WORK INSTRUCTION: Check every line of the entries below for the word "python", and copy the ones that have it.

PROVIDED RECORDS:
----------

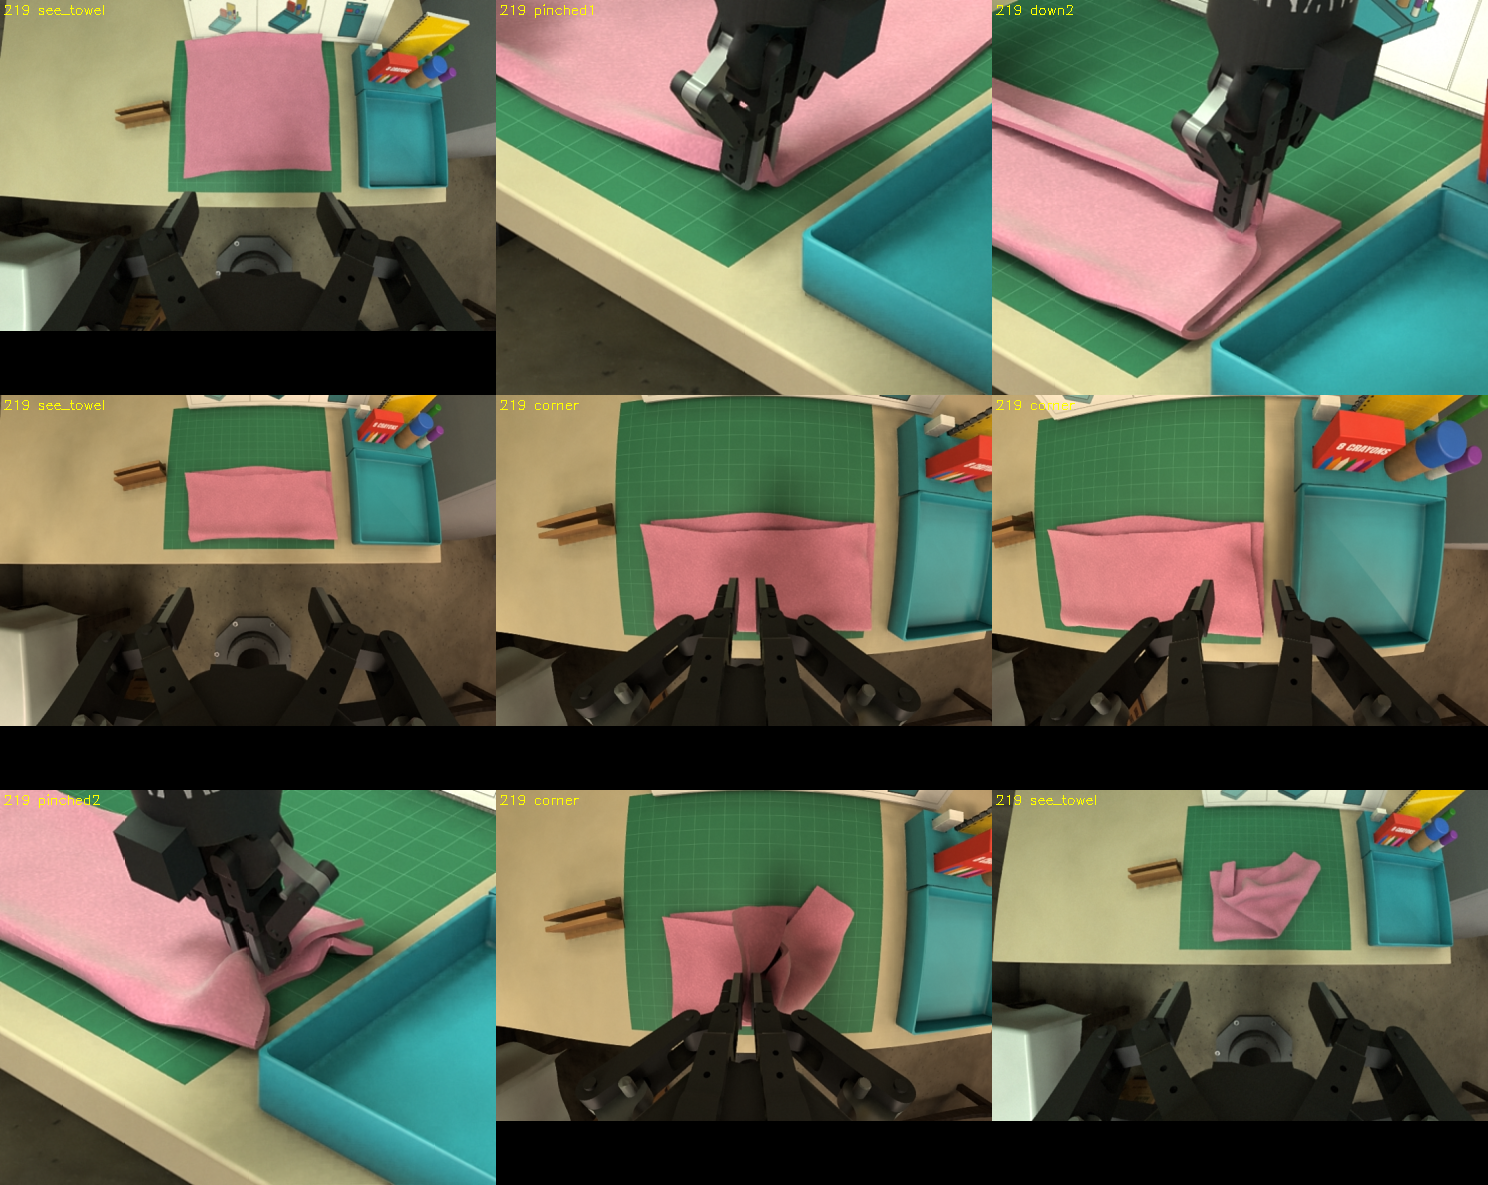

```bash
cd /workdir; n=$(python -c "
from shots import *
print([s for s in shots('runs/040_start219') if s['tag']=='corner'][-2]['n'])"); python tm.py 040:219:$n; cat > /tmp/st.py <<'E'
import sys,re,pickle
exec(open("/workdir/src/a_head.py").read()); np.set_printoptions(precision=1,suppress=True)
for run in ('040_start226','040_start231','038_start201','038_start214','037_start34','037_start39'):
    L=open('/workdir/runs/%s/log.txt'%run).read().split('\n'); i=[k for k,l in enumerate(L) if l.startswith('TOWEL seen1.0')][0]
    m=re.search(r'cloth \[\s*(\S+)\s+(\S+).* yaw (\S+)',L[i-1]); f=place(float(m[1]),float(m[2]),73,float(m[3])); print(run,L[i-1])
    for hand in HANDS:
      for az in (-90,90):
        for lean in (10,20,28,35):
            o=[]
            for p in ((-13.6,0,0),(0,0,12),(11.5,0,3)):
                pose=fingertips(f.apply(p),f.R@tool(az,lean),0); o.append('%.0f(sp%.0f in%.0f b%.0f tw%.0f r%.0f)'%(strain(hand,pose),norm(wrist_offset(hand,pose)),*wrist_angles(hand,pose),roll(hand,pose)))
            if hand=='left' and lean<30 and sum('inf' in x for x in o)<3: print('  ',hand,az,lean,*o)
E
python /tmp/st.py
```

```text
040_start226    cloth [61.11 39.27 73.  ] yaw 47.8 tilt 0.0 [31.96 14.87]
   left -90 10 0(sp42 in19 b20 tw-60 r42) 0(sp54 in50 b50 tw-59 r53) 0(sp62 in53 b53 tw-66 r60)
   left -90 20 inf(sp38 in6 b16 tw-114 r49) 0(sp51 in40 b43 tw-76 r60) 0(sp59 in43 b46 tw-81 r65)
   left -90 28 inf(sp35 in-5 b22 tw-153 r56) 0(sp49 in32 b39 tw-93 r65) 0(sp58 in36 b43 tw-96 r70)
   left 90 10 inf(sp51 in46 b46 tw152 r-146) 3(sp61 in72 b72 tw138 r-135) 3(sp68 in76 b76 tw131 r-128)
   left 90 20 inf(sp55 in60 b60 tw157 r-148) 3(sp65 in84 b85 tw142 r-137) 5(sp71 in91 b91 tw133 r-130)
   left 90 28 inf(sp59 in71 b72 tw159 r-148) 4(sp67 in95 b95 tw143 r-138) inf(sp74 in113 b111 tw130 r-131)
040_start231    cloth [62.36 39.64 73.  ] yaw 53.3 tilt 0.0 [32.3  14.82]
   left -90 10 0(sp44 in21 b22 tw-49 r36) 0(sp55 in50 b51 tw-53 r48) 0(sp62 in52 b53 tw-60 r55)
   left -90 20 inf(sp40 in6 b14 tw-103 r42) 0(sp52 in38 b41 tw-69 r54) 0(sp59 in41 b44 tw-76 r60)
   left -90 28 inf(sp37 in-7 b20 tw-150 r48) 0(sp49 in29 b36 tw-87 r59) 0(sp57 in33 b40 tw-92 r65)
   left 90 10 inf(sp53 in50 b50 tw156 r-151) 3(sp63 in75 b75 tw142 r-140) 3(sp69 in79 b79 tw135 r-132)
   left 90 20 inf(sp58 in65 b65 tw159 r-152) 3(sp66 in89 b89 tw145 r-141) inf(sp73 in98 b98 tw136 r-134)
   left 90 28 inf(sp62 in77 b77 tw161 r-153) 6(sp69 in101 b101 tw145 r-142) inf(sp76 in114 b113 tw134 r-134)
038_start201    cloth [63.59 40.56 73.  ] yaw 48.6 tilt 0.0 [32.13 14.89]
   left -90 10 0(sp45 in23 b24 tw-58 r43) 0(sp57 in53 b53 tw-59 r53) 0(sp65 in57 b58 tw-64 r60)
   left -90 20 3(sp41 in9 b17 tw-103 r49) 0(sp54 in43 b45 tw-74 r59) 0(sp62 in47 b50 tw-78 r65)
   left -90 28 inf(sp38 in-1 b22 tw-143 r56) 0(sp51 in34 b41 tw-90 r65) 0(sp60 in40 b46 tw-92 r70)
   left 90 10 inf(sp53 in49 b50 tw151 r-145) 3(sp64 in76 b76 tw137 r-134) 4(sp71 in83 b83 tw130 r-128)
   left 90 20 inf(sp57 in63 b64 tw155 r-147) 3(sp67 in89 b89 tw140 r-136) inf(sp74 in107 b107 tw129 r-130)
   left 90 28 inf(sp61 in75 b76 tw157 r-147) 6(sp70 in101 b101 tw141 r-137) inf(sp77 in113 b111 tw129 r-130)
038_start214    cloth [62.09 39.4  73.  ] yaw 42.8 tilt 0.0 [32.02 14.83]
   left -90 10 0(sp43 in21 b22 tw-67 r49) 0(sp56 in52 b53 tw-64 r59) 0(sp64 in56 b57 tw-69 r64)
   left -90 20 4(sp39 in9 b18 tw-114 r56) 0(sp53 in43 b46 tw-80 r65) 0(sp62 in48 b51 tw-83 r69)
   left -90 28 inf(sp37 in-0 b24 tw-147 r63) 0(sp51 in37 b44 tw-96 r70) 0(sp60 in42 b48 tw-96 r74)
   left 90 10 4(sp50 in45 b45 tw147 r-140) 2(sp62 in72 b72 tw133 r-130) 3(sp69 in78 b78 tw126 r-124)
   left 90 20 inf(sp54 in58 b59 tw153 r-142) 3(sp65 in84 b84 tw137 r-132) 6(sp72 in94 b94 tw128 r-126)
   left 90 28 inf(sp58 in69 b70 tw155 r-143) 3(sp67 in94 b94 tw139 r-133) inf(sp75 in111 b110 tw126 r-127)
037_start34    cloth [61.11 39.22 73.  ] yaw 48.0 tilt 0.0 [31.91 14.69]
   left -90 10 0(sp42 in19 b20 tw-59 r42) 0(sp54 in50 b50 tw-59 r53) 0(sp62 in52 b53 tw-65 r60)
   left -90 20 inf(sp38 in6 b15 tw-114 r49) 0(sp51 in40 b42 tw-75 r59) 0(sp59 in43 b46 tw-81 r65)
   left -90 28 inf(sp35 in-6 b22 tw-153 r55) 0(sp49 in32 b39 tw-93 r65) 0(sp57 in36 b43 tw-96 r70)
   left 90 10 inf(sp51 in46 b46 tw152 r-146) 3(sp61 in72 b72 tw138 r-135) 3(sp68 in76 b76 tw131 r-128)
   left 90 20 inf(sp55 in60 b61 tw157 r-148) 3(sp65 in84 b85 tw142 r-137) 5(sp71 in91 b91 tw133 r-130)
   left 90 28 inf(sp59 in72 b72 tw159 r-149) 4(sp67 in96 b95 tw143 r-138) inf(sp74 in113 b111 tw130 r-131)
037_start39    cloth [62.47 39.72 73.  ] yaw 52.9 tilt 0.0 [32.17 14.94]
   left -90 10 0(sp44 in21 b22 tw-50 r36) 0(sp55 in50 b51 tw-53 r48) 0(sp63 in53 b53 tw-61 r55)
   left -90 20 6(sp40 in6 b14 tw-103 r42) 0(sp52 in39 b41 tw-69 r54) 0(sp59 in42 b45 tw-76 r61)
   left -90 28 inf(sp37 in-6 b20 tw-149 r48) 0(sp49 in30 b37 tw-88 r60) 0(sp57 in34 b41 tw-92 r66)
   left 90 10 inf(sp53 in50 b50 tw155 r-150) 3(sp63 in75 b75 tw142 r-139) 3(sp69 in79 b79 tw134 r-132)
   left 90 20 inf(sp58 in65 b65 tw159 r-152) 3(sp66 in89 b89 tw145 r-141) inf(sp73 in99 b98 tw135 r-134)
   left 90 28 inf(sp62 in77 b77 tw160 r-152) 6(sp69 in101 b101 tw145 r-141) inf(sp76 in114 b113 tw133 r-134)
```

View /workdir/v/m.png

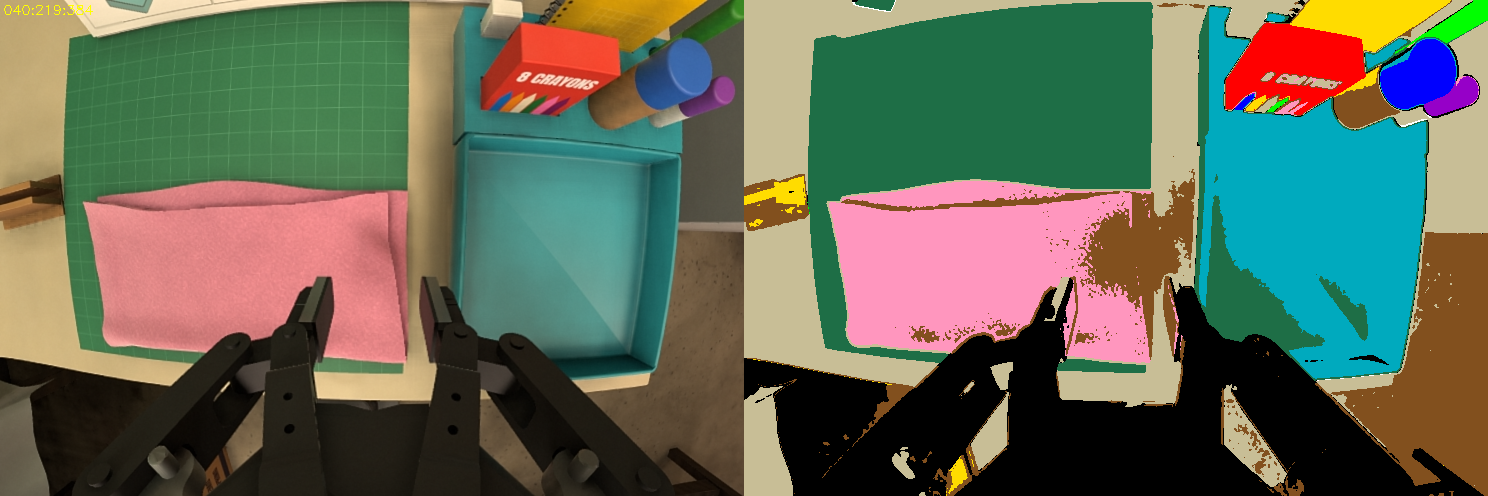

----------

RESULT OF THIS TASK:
cd /workdir; n=$(python -c "
print([s for s in shots('runs/040_start219') if s['tag']=='corner'][-2]['n'])"); python tm.py 040:219:$n; cat > /tmp/st.py <<'E'
python /tmp/st.py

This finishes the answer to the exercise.